Dr. Lavigne: At the beginning of COVID, one of my medical assistants was functioning as a virtual front desk. Again, Google was sort of the backbone of what we put together. We had a Google Voice number posted on the front door, patients would call that number, and it rang through to my assistant who was remote. She would then send a message out to the team saying that patient X had arrived for their appointment.

We’ve since transitioned back to having almost all our staff back to in-office support. We’ve only just re-hired a front desk person and we only just minimally opened our waiting room with more providers now. We were brainstorming ways to avoid having people in the waiting room, and meeting patients out at their cars to get them checked in was becoming challenging. So, we went to the restaurant remote system — the little buzzers they give you at restaurants if there's a long wait to let you know when your table is ready. Patients buzz in on a video doorbell, the doors unlock, they come to the front desk which has an acrylic drape in the window for shielding. My front desk person wears a mask, obviously. She checks them in, and then she gives them the pager. It makes it a lot more fluid, and our medical assistants aren’t having to utilize their otherwise precious time to go out in the rain and search for people in the parking lot.

Academy COVID-19 resources

Review the Academy’s resources on COVID-19.

DermWorld: Do you plan to resume virtual staffing in the future?

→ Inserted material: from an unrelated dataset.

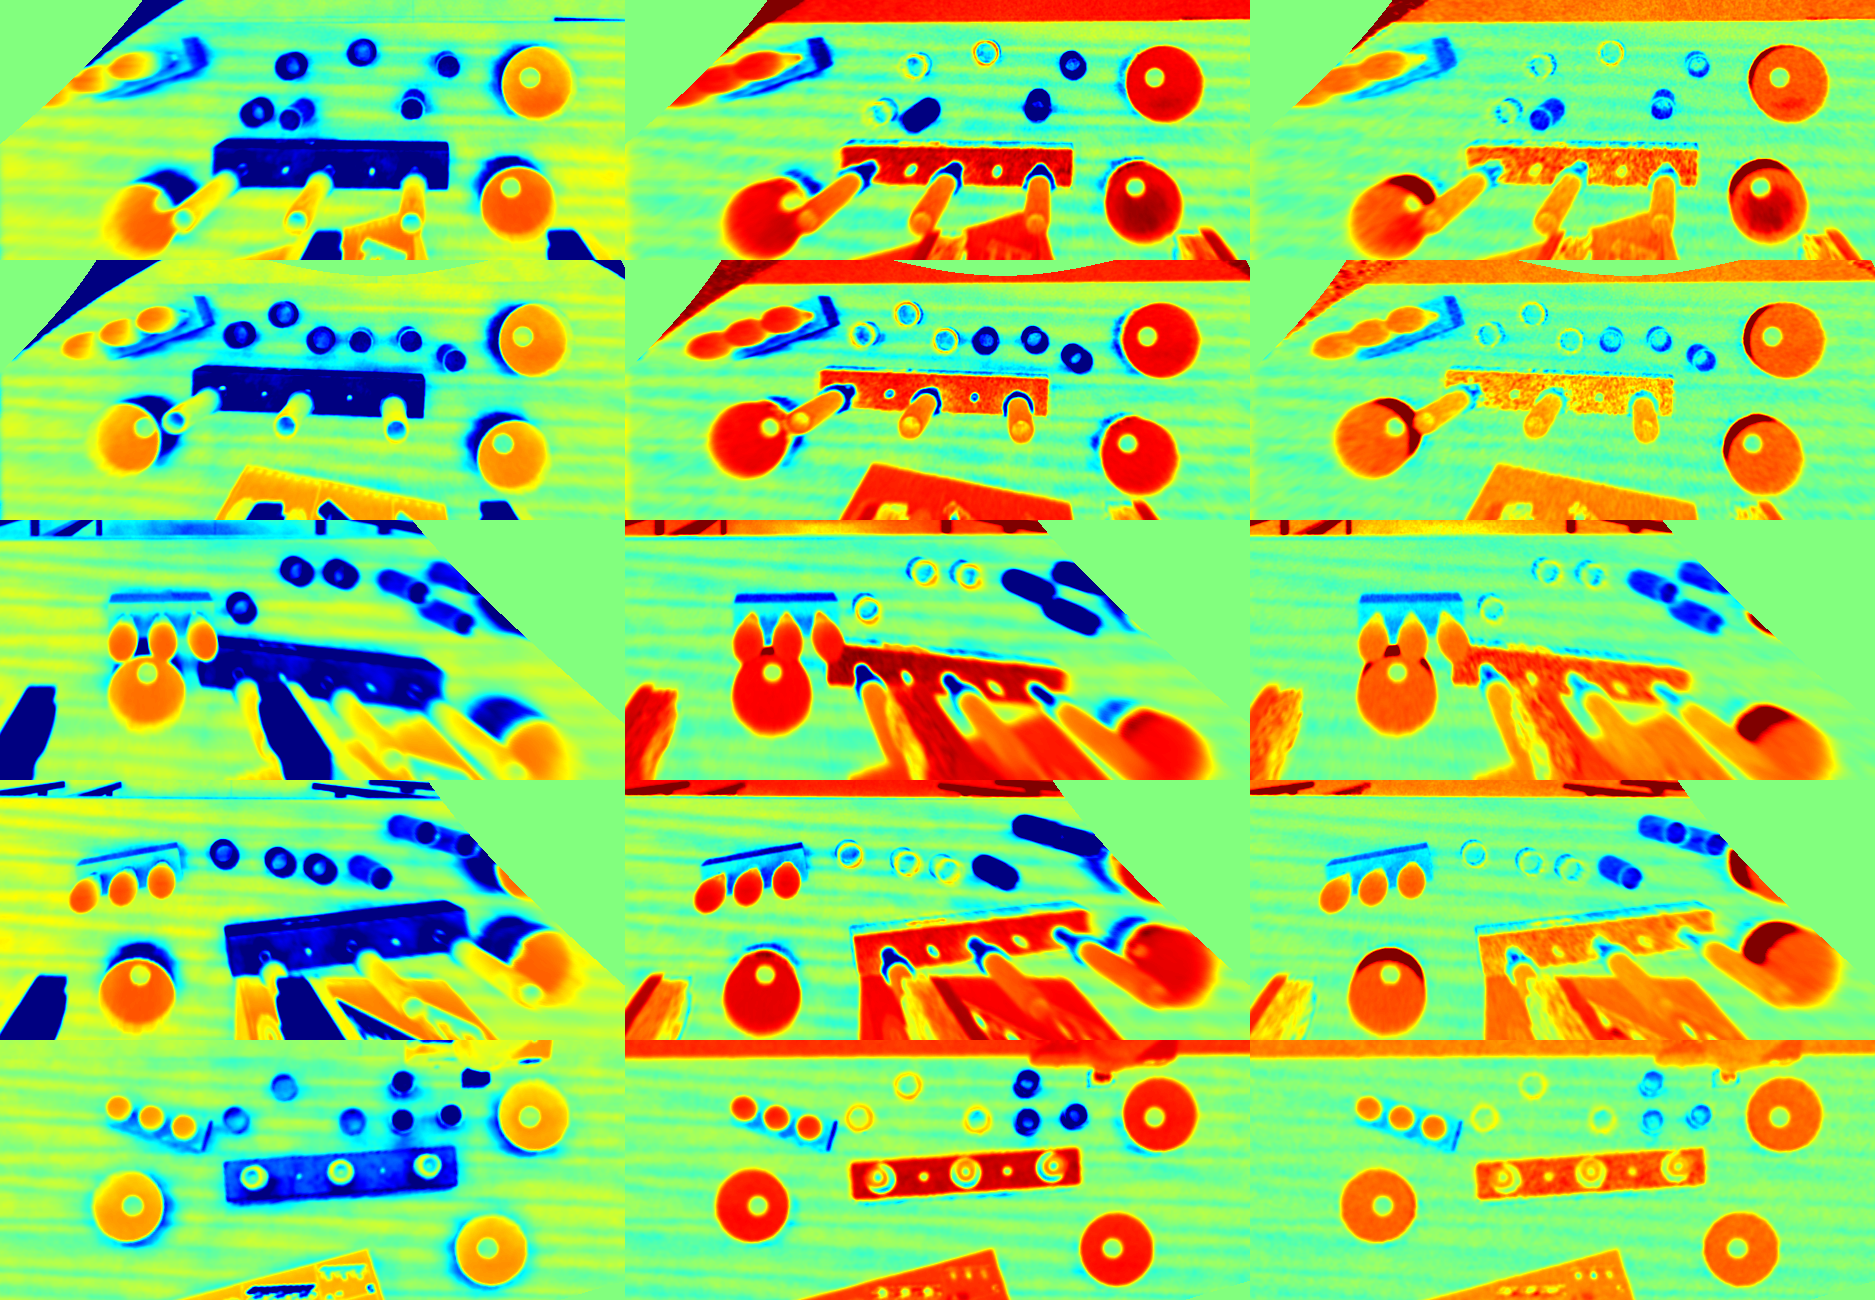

Dr. Lavigne: During the start of the pandemic, a big issue for staff with young children was a lack of access to childcare. Now with cases going up dramatically in Maine, it’s really unclear what’s going to happen if they decide to close schools again. That will be a bit of a game-changer as far as the needs of my staff. More often than not, if you look across the broad spectrum of dermatology practices, many medical assistants and support staff are women. I think that’s a huge piece of this puzzle that many practices struggle with. When the situation changes for childcare, that puts additional pressure on practices. You don’t want to lose your MA with 10 years of experience just because she has an eight-year-old son. I think having these tools available and being able to switch to a virtual workplace is going to be really important.